Computational Modeling of Seizure Dynamics Using Coupled Neuronal Networks: Factors Shaping Epileptiform Activity

Epileptic seizure dynamics span multiple scales in space and time. Understanding seizure mechanisms requires identifying the relations between seizure components within and across these scales, together with the analysis of their dynamical repertoire. Mathematical models have been developed to reproduce seizure dynamics across scales ranging from the single neuron to the neural population. In this study, we develop a network model of spiking neurons and systematically investigate the conditions, under which the network displays the emergent dynamic behaviors known from the Epileptor, which is a well-investigated abstract model of epileptic neural activity. This approach allows us to study the biophysical parameters and variables leading to epileptiform discharges at cellular and network levels.

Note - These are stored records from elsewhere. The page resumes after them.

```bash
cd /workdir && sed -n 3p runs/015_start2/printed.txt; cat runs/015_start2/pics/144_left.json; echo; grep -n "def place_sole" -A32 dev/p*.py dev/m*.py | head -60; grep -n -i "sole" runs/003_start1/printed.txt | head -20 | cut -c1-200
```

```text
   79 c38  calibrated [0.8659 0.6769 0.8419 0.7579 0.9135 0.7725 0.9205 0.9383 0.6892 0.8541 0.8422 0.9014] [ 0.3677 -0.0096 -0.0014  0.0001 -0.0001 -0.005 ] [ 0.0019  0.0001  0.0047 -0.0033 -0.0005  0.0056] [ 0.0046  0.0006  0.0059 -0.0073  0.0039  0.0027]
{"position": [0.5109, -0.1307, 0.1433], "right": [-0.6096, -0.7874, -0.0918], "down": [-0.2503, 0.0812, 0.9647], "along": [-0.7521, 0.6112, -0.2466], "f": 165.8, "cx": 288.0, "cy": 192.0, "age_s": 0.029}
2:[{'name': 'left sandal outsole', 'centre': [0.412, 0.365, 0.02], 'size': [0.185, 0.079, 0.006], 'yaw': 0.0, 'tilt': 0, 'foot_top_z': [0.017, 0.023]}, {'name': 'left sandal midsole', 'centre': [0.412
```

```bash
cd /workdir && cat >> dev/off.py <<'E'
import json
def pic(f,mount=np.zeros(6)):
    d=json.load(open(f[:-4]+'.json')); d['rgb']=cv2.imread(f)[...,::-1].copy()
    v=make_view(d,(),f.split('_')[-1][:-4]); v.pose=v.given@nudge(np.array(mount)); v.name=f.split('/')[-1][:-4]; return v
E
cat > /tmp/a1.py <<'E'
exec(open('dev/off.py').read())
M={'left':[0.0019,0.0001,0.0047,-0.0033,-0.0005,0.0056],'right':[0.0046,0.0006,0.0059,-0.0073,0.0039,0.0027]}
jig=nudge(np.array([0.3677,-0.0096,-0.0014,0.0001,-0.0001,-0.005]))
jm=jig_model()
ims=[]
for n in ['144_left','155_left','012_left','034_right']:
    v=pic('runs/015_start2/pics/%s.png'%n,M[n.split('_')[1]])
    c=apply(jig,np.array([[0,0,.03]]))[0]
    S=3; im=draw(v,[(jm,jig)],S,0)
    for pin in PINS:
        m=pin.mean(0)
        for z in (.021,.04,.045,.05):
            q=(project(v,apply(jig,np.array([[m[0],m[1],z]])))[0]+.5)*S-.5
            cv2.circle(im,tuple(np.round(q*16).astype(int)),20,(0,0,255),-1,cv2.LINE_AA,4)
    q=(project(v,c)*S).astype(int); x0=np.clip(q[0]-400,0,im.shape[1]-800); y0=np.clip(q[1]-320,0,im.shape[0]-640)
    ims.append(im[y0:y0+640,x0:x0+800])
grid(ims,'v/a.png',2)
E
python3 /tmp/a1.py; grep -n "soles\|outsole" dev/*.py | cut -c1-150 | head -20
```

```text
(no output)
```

Our network model is composed of two neuronal populations, characterized by fast excitatory bursting neurons and regular spiking inhibitory neurons, embedded in a common extracellular environment represented by a slow variable. By systematically analyzing the parameter landscape offered by the simulation framework, we reproduce typical sequences of neural activity observed during status epilepticus. We find that exogenous fluctuations from extracellular environment and electro-tonic couplings play a major role in the progression of the seizure, which supports previous studies and further validates our model. We also investigate the influence of chemical synaptic coupling in the generation of spontaneous seizure-like events. Our results argue towards a temporal shift of typical spike waves with fast discharges as synaptic strengths are varied. We demonstrate that spike waves, including interictal spikes, are generated primarily by inhibitory neurons, whereas fast discharges during the wave part are due to excitatory neurons. Simulated traces are compared with in vivo experimental data from rodents at different stages of the disorder. We draw the conclusion that slow variations of global excitability, due to exogenous fluctuations from extracellular environment, and gap junction communication push the system into paroxysmal regimes. We discuss potential mechanisms underlying such machinery and the relevance of our approach, supporting previous detailed modeling studies and reflecting on the limitations of our methodology.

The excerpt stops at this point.